A friend of mine was recently diagnosed with prostate cancer, and a mutual friend offered the following, which surprisingly, was made possible by the OTA:
“My favorite “quack” cure all doctor is Dr Andrew Weil and his book Spontaneous Healing which reviews a range of different alternative, nutritional and life style therapies. He makes a stab at reviewing the scientific evidence supporting alternatives therapies. We could just as well have been discussing the scientific evidence pro and contra the range of different prostrate cancer therapies from mega Vit C treatment aka L Pauling versus Chinese herbal medicines versus the switch to a radical alkalinity inducing diet (Gearson ? therapy) which my mother was convinced worked like a charm on a range of degenerative diseases.
“For evidence pro and contra you might visit the late great Office of Technology Assessment (OTA) data base of Technology Assessment (TA) studies (maintained by Princeton Un) and read up on a now probably dated investigation of alternative cancer treatments circa the 1990’s. The study of alternative cancer treatments was mandated by a board of directors of the Congressional OTA – jointly appointed by the leadership of the Senate and House. This study was demanded by families of cancer sufferers over the objections of the AMA and big Pharma. They requested the federal government do its best to objectively review the scientific evidence pro and contra a range of alternative cancer treatments – in those long ago days.
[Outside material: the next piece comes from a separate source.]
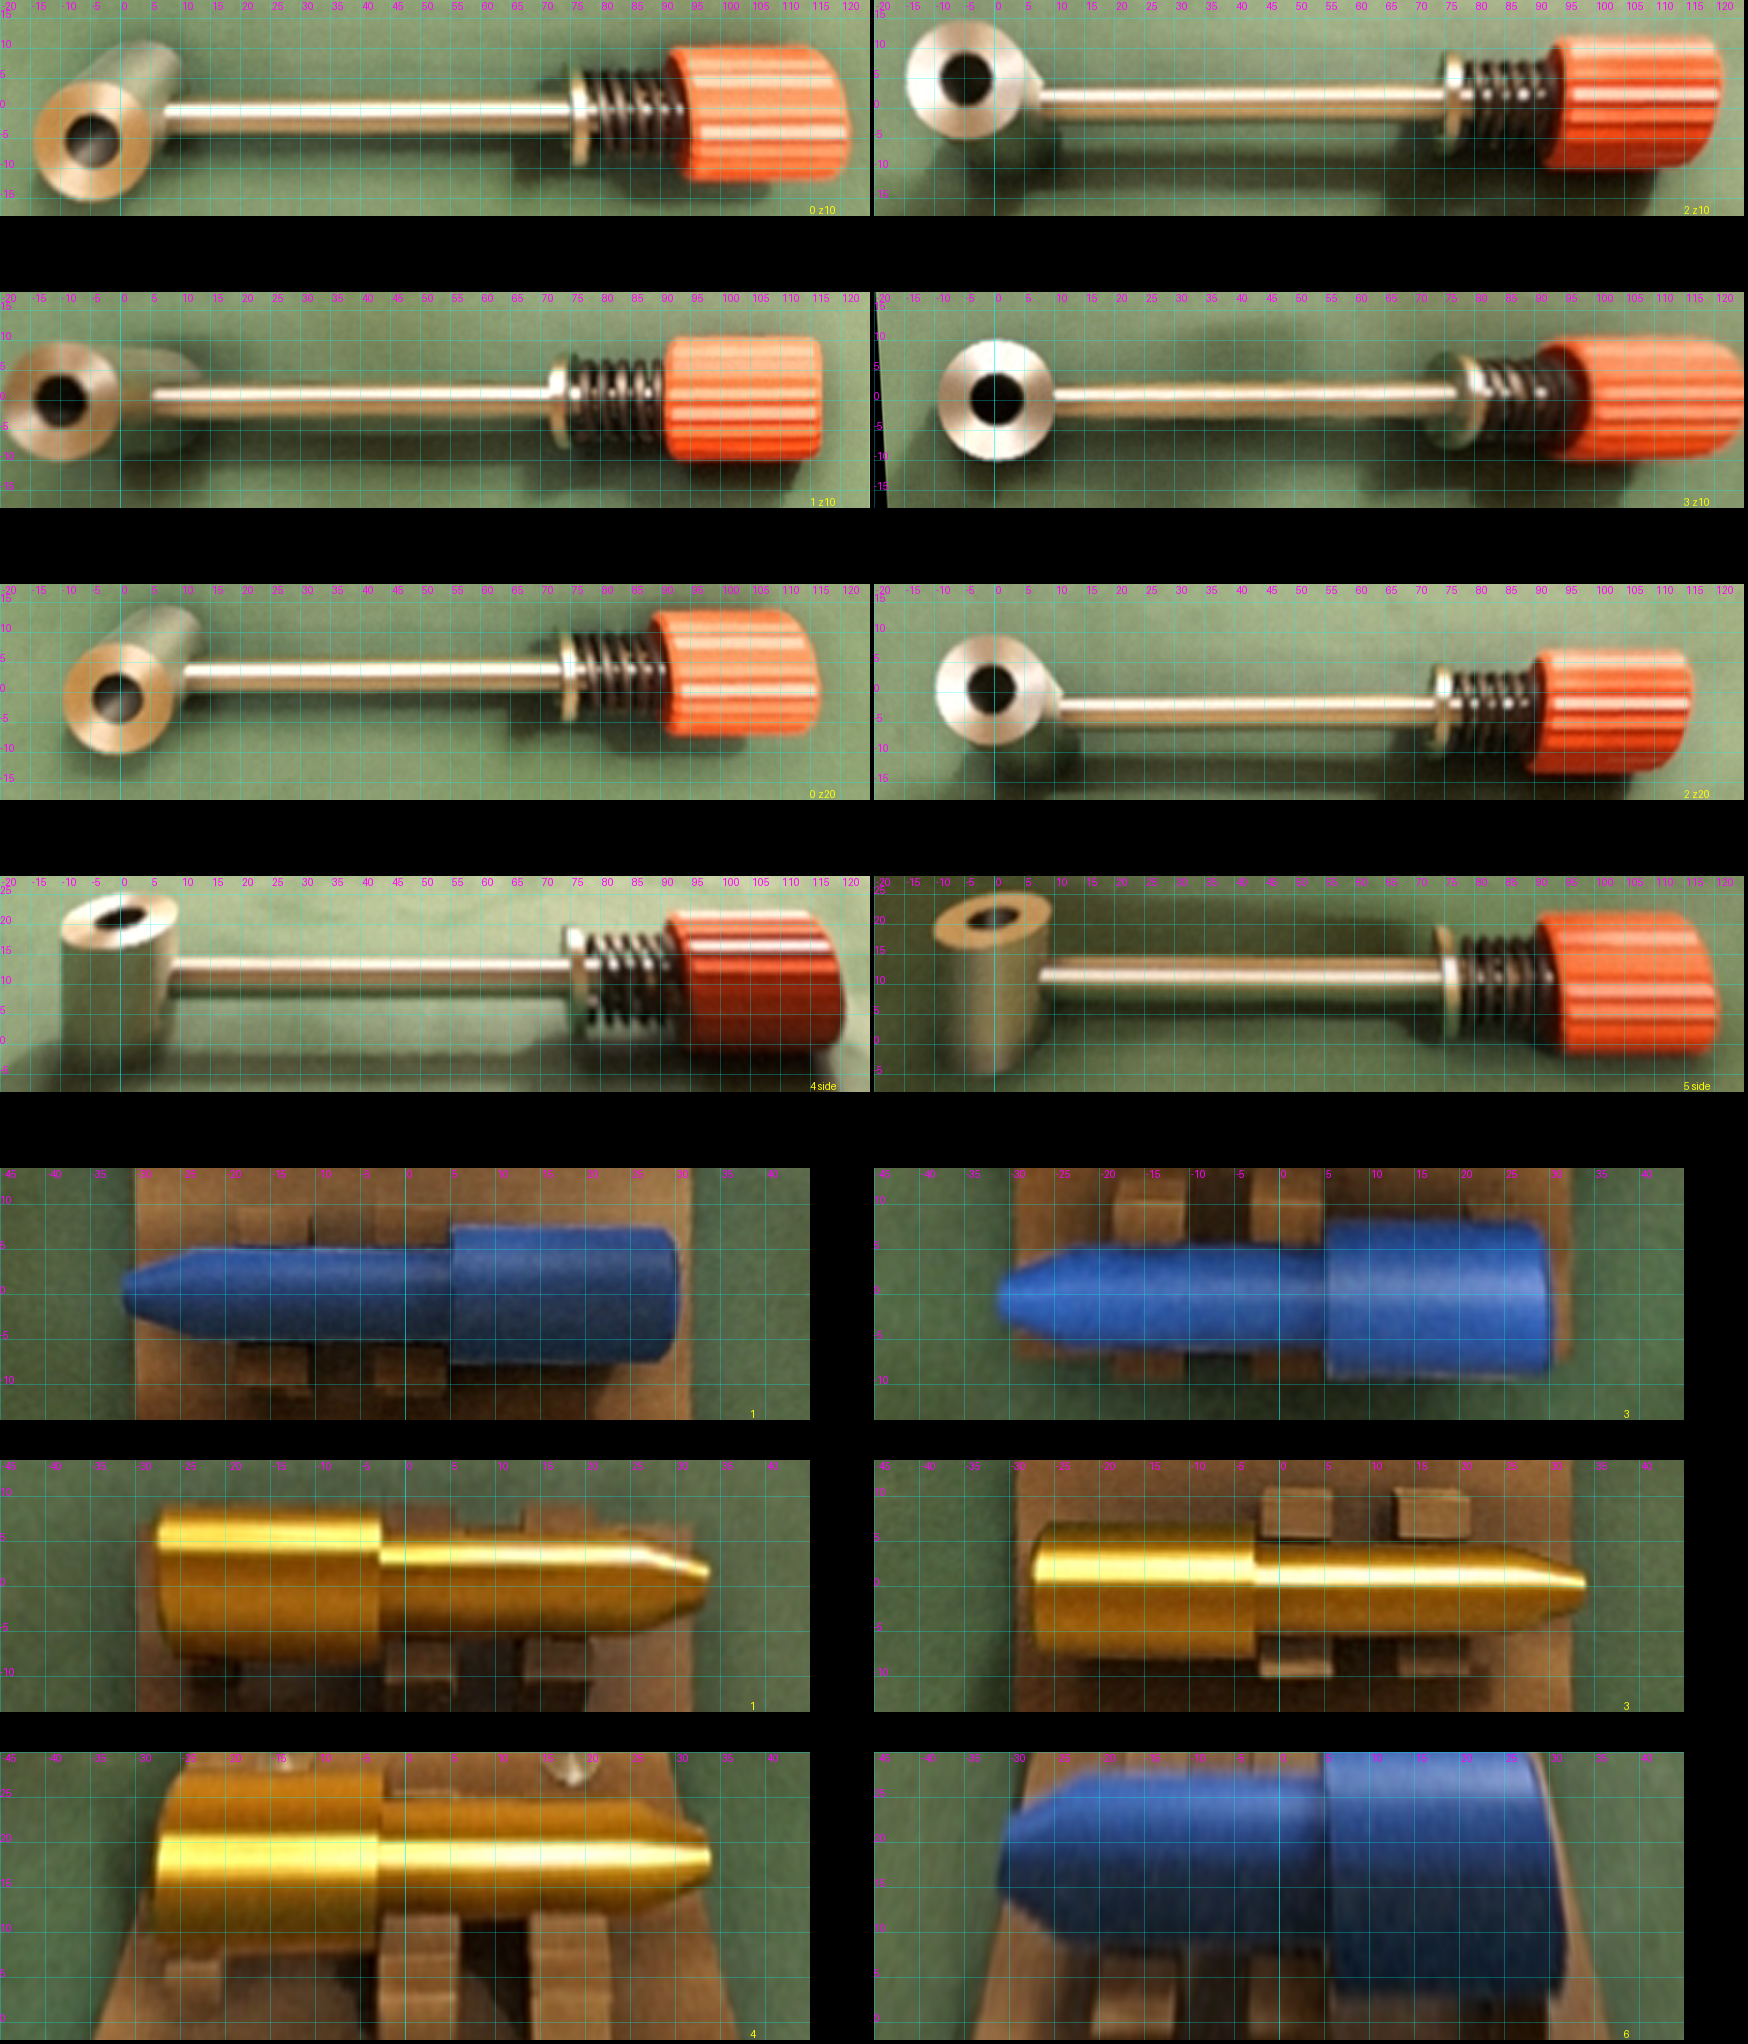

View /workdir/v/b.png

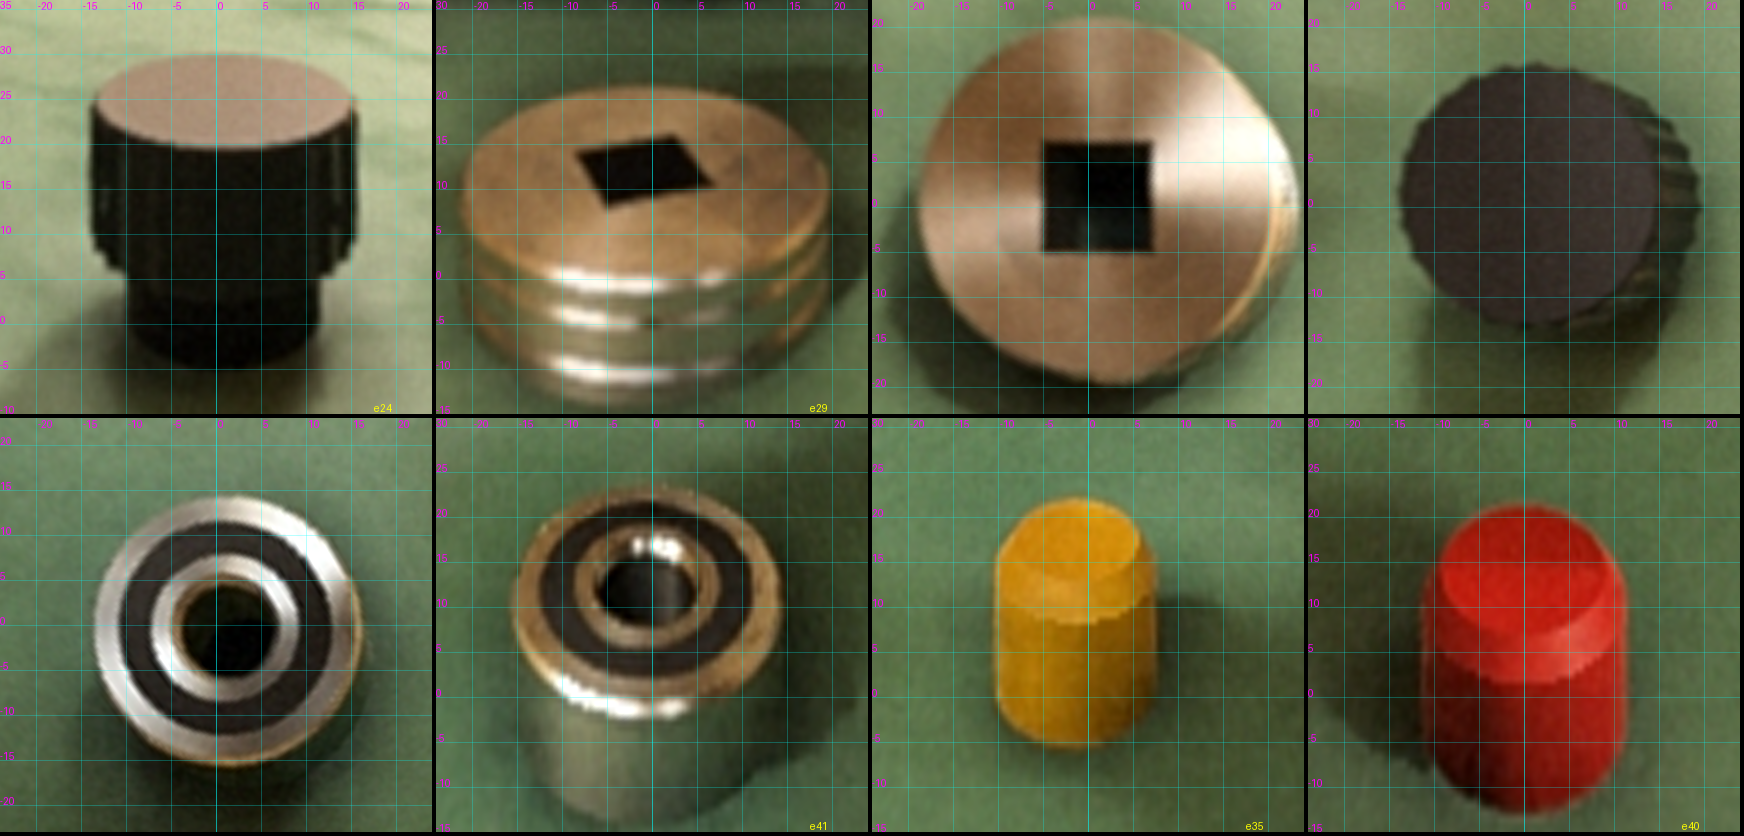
My point here is – perhaps – the thinking and methods previously used by the OTA to approach controversial alternative cancer therapies might now be useful in helping the US and the community of nations focus the vast but limited powers of the world science system more objectively on the impacts and interactions of different possible drivers of “negative” climate change.”
There is some federal entity, I think I recall it as the “Medical Board” but I’m not too sure. According to what was disclosed, this entity is responsibility for reviewing and evaluating medical information on a wide variety of health/medical related topics with the job of making recommendations on what position federal government agencies should take on treatments, life style issues, etc. and which generally end up being the consensus medical position in the U.S. How they operate may very well be indicative of constraints on other federal entities.
I watched something called a “debate” which included no debating at all but revealed something important about the way establishment medicine works via the topic they “debated’. Which is to say, the particular topic is not the point, it is the procedure and the mentality revealed. This may be on YouTube but I’m not sure.
One side was several people who serve on this entity. The other side was an equal number of medical researchers in vitamin D therapies. For those not familiar with the current literature, there are a large number of conditions that could be termed degenerative diseases that may be partly or largely related to vitamin D deficiency. There are vit D receptors on virtually every cell in the body. Treatment regimes are generally in the order of 20,000, 40,000, 60,000 or more units per day (and often include other considerations, that is they are often not just isolated vit D treatments).
The medical board people had by far the larger part of the speaking time which covered the studies they had used but about which they were rather vague. They spoke of their official recommendations which are mostly met by 400 to 600 units per day. The other side replied (more or less) but, but, but …. there are hundreds, probably thousands of medical journal articles from the last decade reporting favorable results with far larger amounts.
The reply was yes, we know about those studies but we can only utilize FDA protocol double blind studies in making our recommendations.
But, but, but … it is very difficult, and extremely expensive, to get FDA approval for treatments outside the generally recognized parameters. Almost all such studies have used 400 units per day, with a few at 800 units per day. None have tested real therapeutic dosages. There have been many favorable large clinical studies utilizing much greater amounts.
WE can only do what we can do.
It’s hard to imagine this mess ever getting fixed.